How long to become a programmer? 06 Aug, 2003
Rogers Cadenhead reacts to Peter Norvig's rant, Teach Yourself Programming In Ten years. Peter takes exception to the rash of publications offering to teach people the latest programming language in 21 days / 24 hours / whatever. It's a fair point, but like Rogers I believe that someone can become a perfectly competent programmer in far less than a decade! Mind you, I'm mindful of the fact that I have only been seriously coding for around five years: I have stacks to learn.
There will always be "dabblers" — especially in the "easy" realms of Notes and VB — but similarly, a whole load of us out there are keen to learn our craft and become the best coders we can. Dave Thomas and Andy Hunt say it best with one of their tips entitled "Care About Your Craft":
Why spend your life developing software unless you care about doing it well?
It's one of the reasons I like the "for Dummies" series. It gives me a context on which to build, and it lets me know what it is that I don't know.

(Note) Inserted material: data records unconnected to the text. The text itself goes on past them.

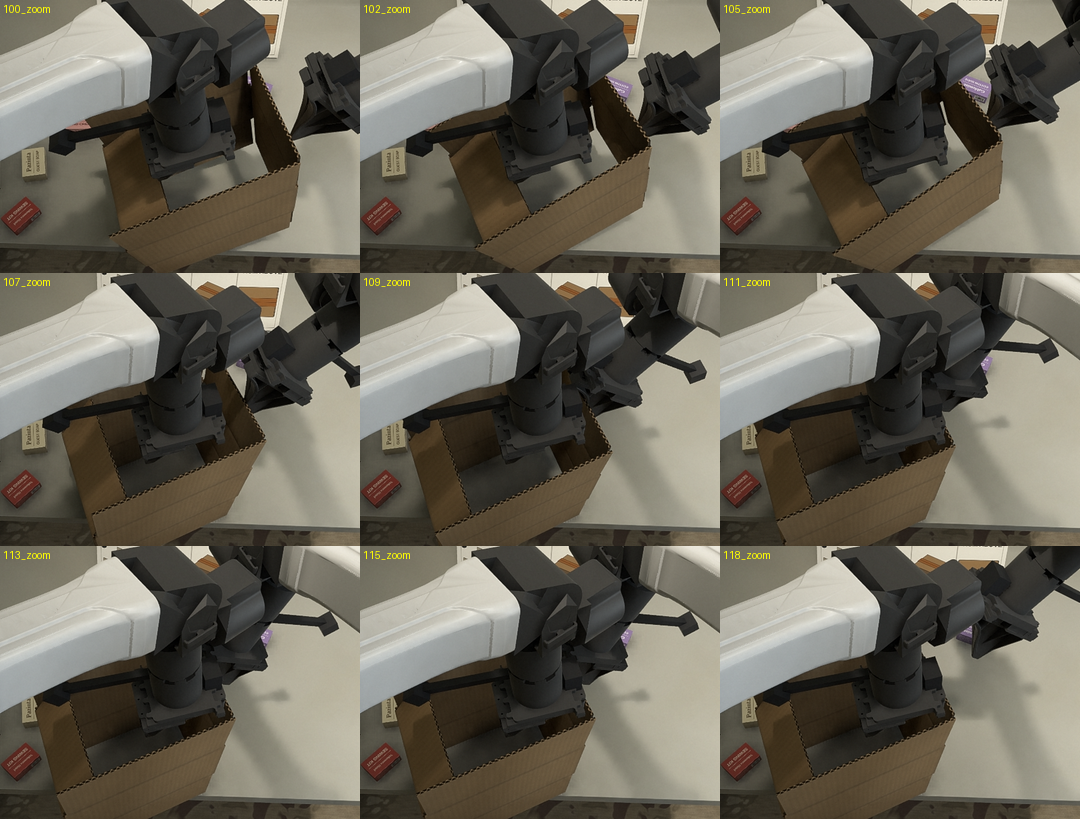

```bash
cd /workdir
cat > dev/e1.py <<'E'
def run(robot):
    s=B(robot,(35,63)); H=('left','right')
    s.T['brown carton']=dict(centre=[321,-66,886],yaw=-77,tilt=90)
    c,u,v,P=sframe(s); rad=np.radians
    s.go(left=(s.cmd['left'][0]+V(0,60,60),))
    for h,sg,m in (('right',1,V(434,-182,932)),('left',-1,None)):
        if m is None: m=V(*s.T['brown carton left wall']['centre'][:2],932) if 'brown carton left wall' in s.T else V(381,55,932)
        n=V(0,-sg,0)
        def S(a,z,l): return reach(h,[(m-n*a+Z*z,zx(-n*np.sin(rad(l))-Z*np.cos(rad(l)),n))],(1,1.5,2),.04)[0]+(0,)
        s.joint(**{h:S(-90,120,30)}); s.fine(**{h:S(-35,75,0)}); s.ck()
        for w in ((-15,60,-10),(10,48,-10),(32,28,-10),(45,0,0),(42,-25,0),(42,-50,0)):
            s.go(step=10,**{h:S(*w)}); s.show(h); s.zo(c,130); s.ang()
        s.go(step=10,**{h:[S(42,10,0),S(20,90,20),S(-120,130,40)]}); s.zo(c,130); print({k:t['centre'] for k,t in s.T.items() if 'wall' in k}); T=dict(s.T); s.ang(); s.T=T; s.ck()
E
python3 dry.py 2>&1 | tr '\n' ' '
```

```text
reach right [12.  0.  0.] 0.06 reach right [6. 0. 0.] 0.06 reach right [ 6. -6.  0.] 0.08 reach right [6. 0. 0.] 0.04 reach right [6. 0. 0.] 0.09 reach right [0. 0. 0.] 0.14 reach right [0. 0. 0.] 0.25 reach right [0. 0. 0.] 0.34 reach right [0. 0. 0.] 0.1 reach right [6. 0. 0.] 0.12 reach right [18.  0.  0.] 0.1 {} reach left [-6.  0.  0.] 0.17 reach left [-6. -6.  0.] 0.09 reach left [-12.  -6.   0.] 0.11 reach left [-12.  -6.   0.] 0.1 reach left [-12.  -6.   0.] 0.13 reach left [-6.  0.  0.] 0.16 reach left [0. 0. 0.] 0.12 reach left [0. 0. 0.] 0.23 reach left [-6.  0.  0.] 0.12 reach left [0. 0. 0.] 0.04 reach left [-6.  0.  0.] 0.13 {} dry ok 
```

I would not trust a mission-critical app to someone who's sole experience was working through an Hours/Days book. I would put someone on the team who worked through that book and is spurred on to continual learning.Thomas Duff#
That's a repeating cycle, this is my 5th year of LotusScript coding and the stuff I did a year ago still offends my sensibilities. The most NB thing is to keep learning and striving to improve, and never to get arrogant. From that angle, someone with 10 years of coding has learned a lot of lessons a newbie hasn't, but after 10 years there are guys with 15 years of coding experience who'll still think you're an idiot.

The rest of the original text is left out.